When testing for the association between complex phenotypic traits and candidate loci, single-loci SNP analyses present a loss of information due to the bi-allelic nature of the markers, as compared to the multi-allelic microsatellites. However, by performing haplotype frequency estimations over several SNPs from a locus, this can be overcome and even possibly improved, due to the fact that SNPs will more often be close to the site responsible for the variation than microsatellites.
7. CONCLUSION
Although in a strict molecular sense, SNPs are just what has been previously known as base substitutions, the fact of naming molecular markers by this acronym meaning single nucleotide polymorphism, is an indication of the new importance that this type of polymorphism has in molecular genetics. Indeed, if in some instances, the lack of information due to the bi-allelic nature of SNPs is a limitation, there are cases in which they can provide valuable data on associations between specific genes or other DNA structures and phenotypes, or on population and genome dynamics.

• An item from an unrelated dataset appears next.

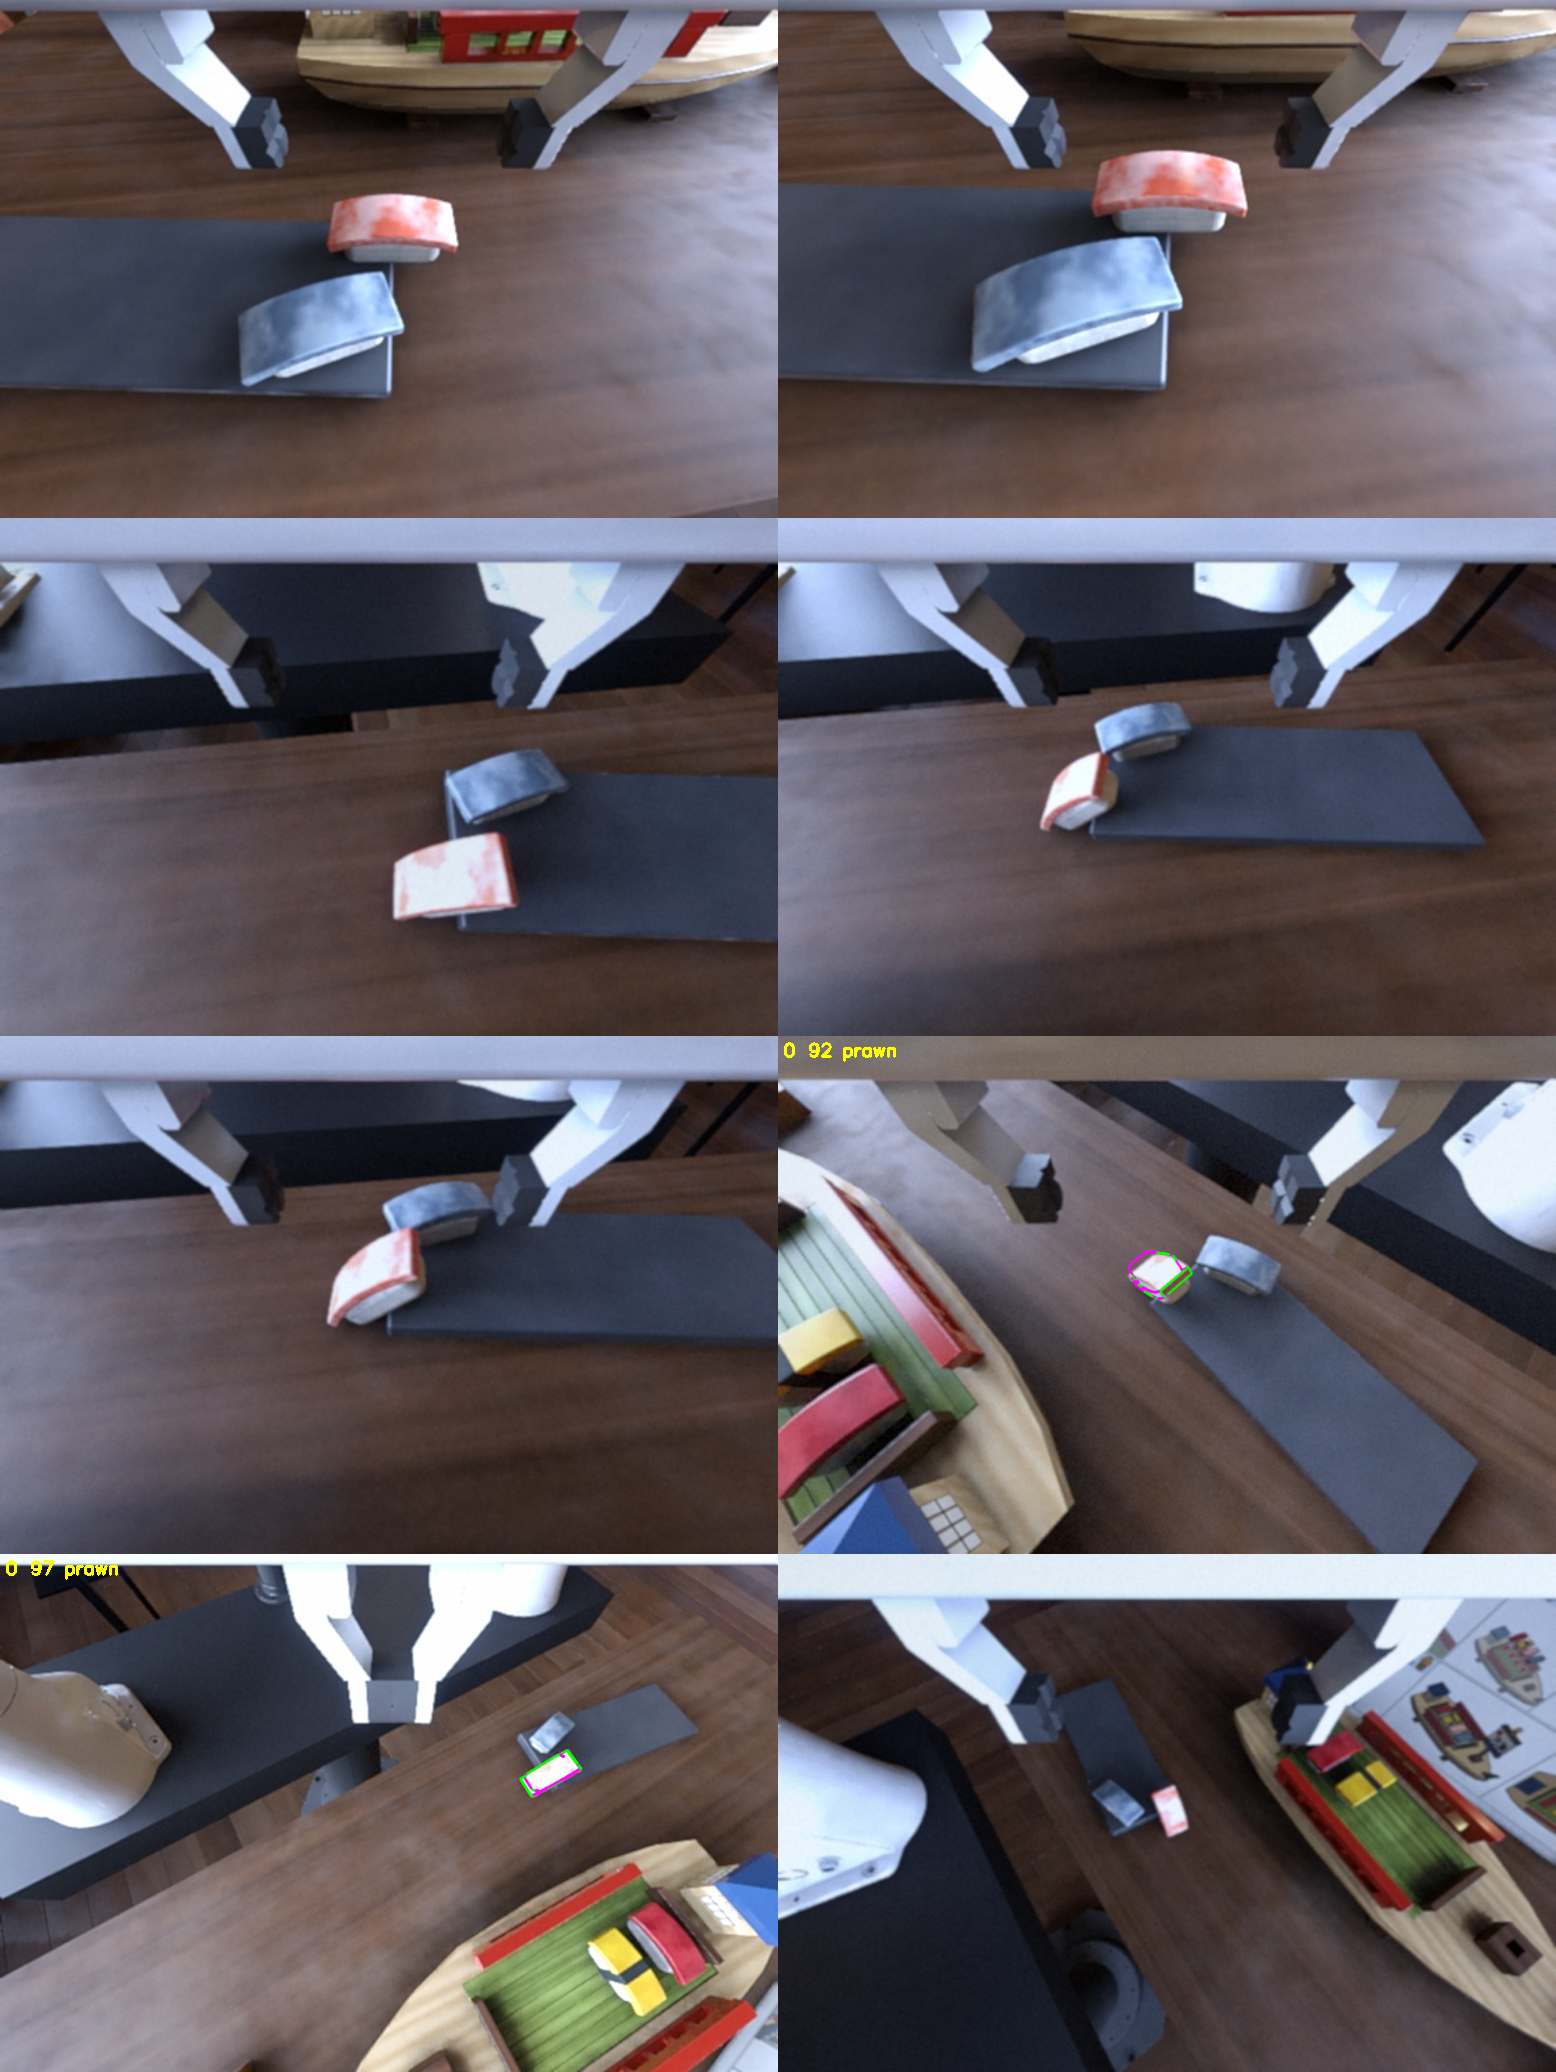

The very high density of SNPs in genomes, usually allows to develop several of them in a single locus of a few hundred base pairs. By reconstructing haplotypes, multi-allelic systems can eventually be defined for analyses, to overcome the limitations due to the low heterozygosity of SNPs. With increasing progress being made in the molecular techniques used to produce SNP data, in the automation of allele scoring and in the development of algorithms for genetic analyses, the effort needed to produce an equivalent amount of information as with microsatellites may some day be equivalent.
719 There is little doubt that the broader use of SNPs was expected to evolve.
720 In summary, although I readily accept that as at the priority date there had always been a desire to improve breeding methods in domesticated animals, it is readily apparent that at that time traditional non-molecular genetic approaches were the most widely used. Moreover, if genetic markers were used to identify causative genes, these markers were principally microsatellites.